Looking back on Seamus Egan’s “When Juniper Sleeps” (1996) and “Early Bright” (2019)

I just listened to two albums by Seamus Egan back to back: When Juniper Sleeps and Early Bright. The former is from 1996 and the latter was released in 2019.

The difference between the two works is remarkable. Incidentally or not, the time that separates the two albums is almost exactly the timeframe of the active years of Solas, the legendary Irish-American band that he was a crucial player in.

It’s interesting to note that Juniper was released the same year as the debut album by Solas – interesting because it’s so profoundly different from the music Solas was making at the time.

Juniper has a lot of electric instruments and for the most part features a full band with drums, electric bass, synthesizers, and so on. It’s a full-fledged attempt to bring folk music kind of up-to-date with the 1990s, and in my opinion it’s a very successful one at that. I noticed that the critic at allmusic.com did not like the production and thought it was too slick. I kind of get that, but on the other hand, I think it works very well and also leaves room for the acoustic wizardry of Seamus Egan and also John Doyle on the acoustic guitar.

The tunes are so varied that the album feels a bit like a buffet table or a smorgasboard, but I don’t really care. The tunes are great, the more traditional tunes work beautifully, and when the band gets electric and a bit funky in the style of Bad Haggis – what a great band they were! – it’s really enjoyable.

Worth noting is also the fact that on a couple of tunes, the band sounds surprisingly close to the Pat Metheny Group. There is a very Lyle Mays kind of piano passage on Mick O’Connors and a very, very Metheny-sounding guitar solo on Along the Way – I had to check if it wasn’t Pat himself guesting on the track (it wasn’t). I see these nods to fusion jazz as an indication of Egan’s attempt to create a more modern or contemporary incarnation of trad based music.

The more quiet pieces are also really, really beautiful and I don’t mind if they are sometimes a bit Hollywood-y, perfect music for an emotionally loaded crowd pleaser.

But if Juniper displays signs of seeking for direction and a lack of clear artistic statement, Early Bright is fully and firmly a work of a very mature and self-assured artist.

I think it’s a completely acoustic album with a rich and lively soundscape. Most of the tunes are firmly grounded in Irish and/or American folk music but processed through Egan’s own personal vision.

Some pieces are stylistically pretty much trad while others take more liberties and extend the style to integrate elements of jazz and perhaps something I might call progressive folk music, with odd time signatures and stuff like that.

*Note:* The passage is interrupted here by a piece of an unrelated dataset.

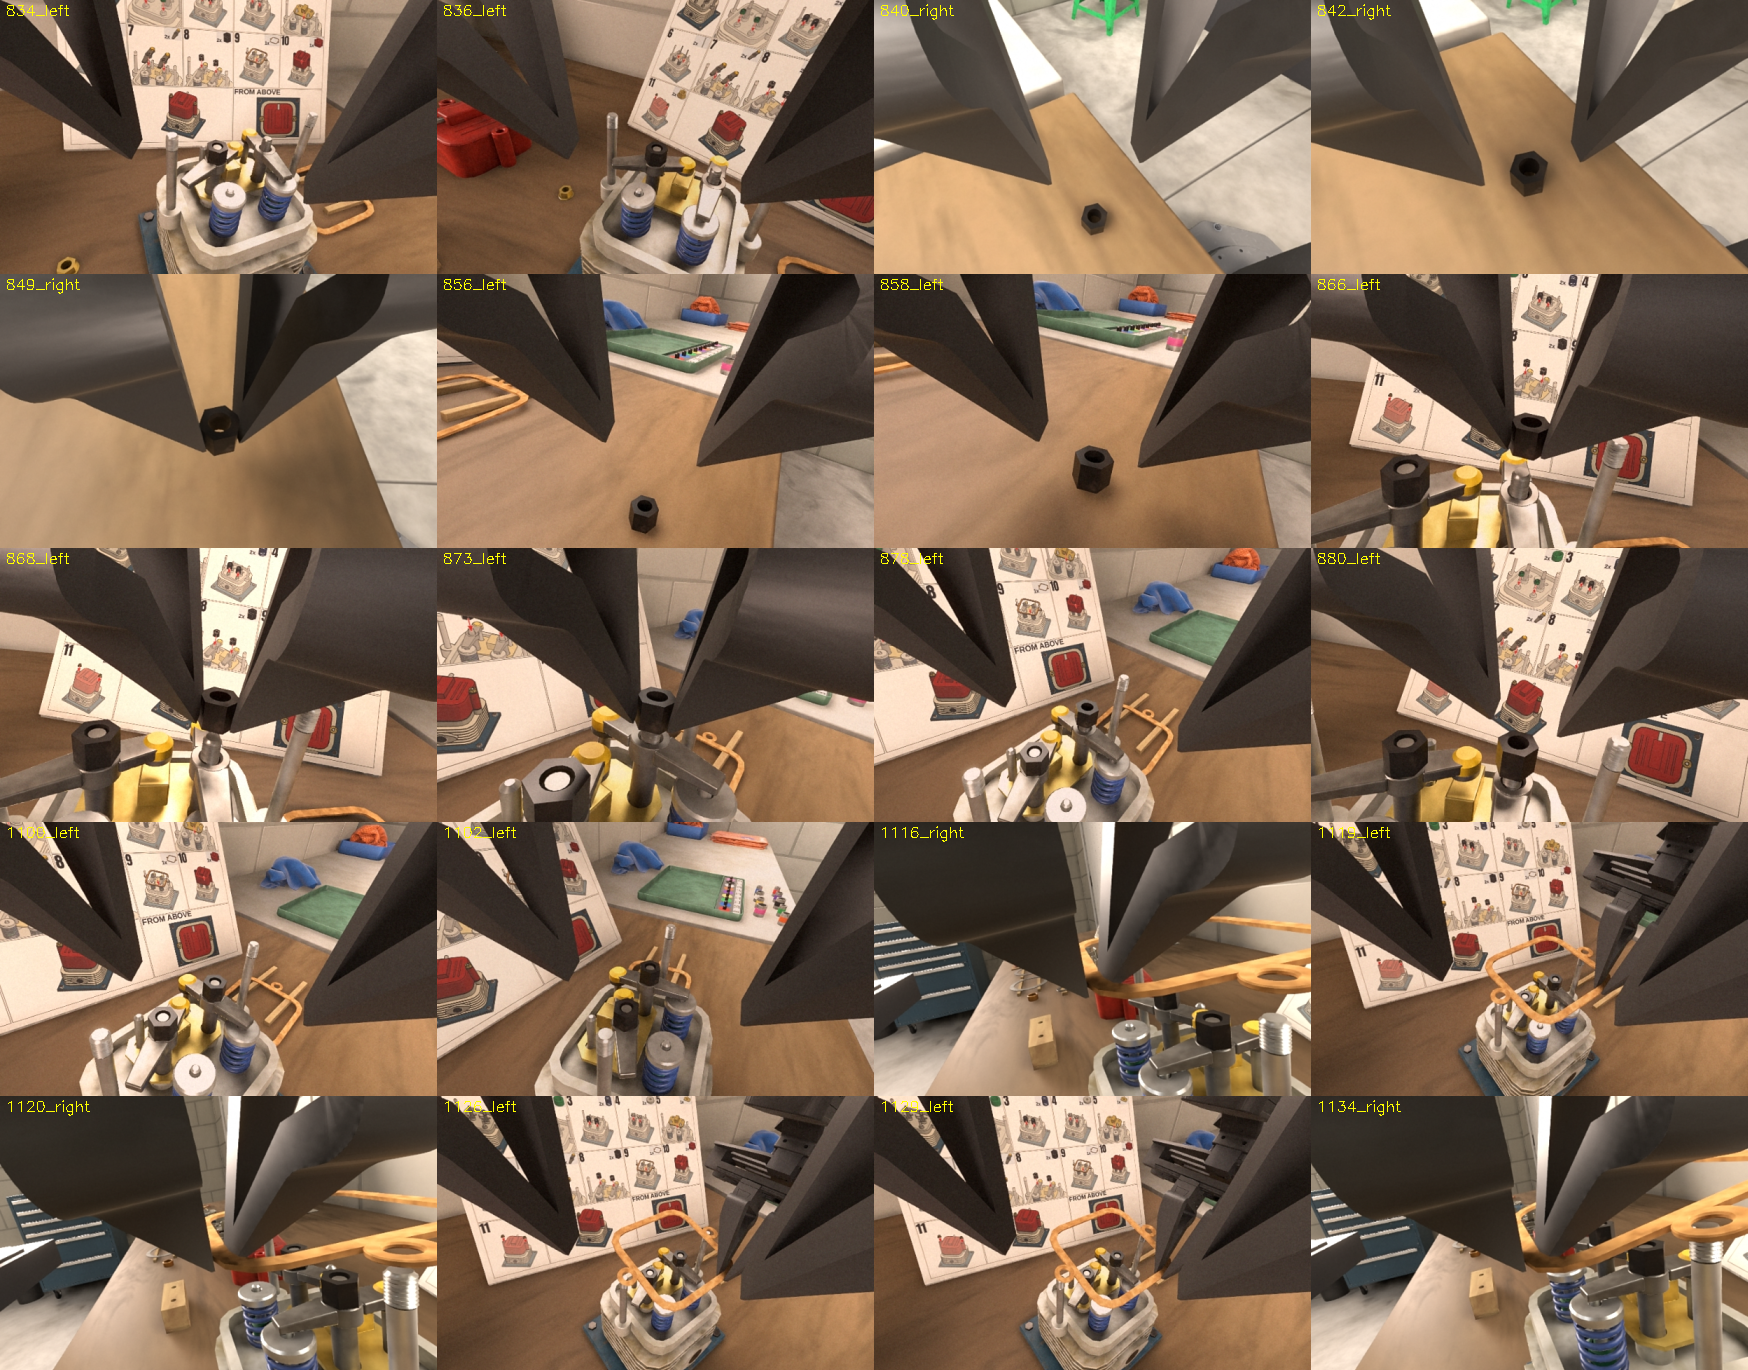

But it’s never complicated or complex – or at least it never sounds like it. Even when playing in uneven times, his ensemble do it in such a natural way that you don’t even realize the tune is in five, just like you don’t necessarily notice that the song Seven Days, by Sting, is in five-eight throughout.

Unlike Juniper, Early Bright is a very coherent work and the dynamic between the tunes makes it flow beautifully throughout. I love both the more energetic pieces like 6 Then 5 or B Bump Bounce, and the lyrical, elegiac works like Everything Always Was and the absolutely charming closing tune Under the Chestnut Tree.

What I find particularly fascinating is the way the maturation and finding his own musical voice is so clearly in evidence, when you compare the two albums separated by 23 years. I love both: Juniper, for it’s eagerness to find new ways of expressing an older tradition, Early Bright for giving us a personal, meaningful, very human musical vision.